Performance is Relative

This last week was very interesting in that I read a number of articles about databases other than DB2. It is always good to learn what the other vendors are up to. The first thing you learn is that fast and performance are a relative terms. Loading tens of millions of rows through ETL processes in hours has been done for many years with DB2 for z/OS and DB2 LUW but it is something new to some other database vendors or is considered “leading edge” for their environment.

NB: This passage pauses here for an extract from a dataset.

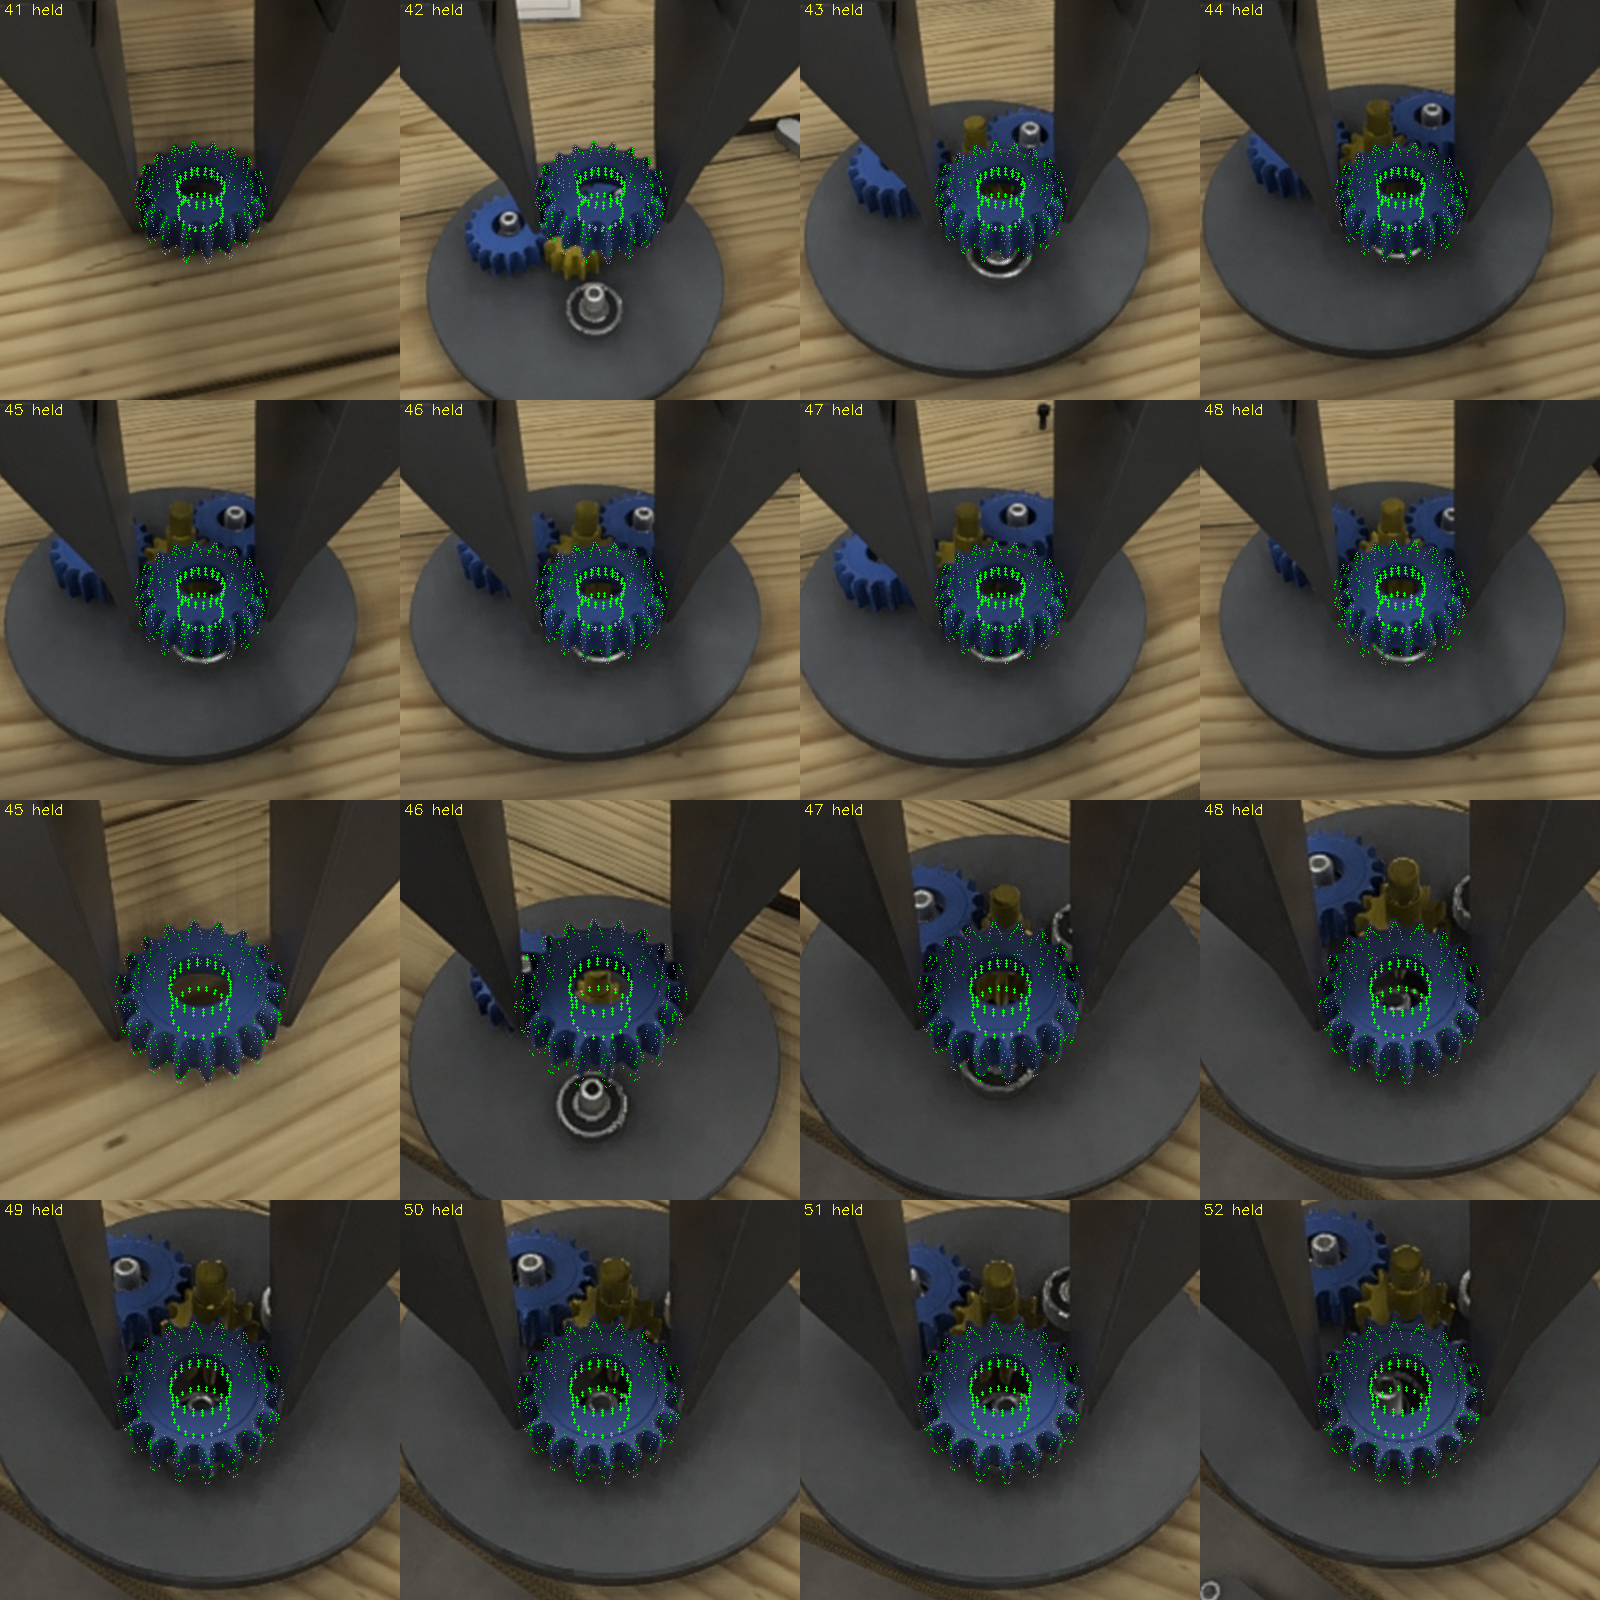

Next, advanced data warehouses and business intelligence systems continue to grow providing performance issues for other database vendors. In recent white papers and performance studies IBM DB2 Cognos configurations have shown huge performance scalability capabilities against multi-terabyte data warehouses rolling out to hundreds and sometimes thousands of concurrent users. Other vendors are impressed referencing 100 million rows and having “potentially 500 users.”

Also the hardware, the number of processors, memory allocated and amount of disk storage, for some of these other vendor configurations is staggering. Some configurations have 48 processors with 4TB of disk storage for a bit over 1TB of data. This 4 to 1 ratio seems a bit over-allocated compared to the bare bones DB2 systems I have gotten to perform in the past. These other DBMS vendor configurations have sometimes 32-48GB of database memory for the processing. Again within the DB2 LUW systems that I have worked with over the years, not one has required this much memory allocated, and one of these DB2 LUW systems loaded over 200 million rows in under three hours.

So next time you read something that says “leading edge” or “performance is great” measure it against the proper scale. Ask those interesting questions about the number of processors, the disk storage needed, the memory allocated, hardware for test systems support, or the disaster recovery situation. Or you can just remember that DB2 for z/OS and DB2 LUW continue to provide excellent performance for the largest number of transactions around the world every single day and don’t need super charged hardware configurations to do it.

Please let me know what you see within your DB2 and non-DB2 hardware platforms. Does DB2 need more or less hardware as your other DBMSs?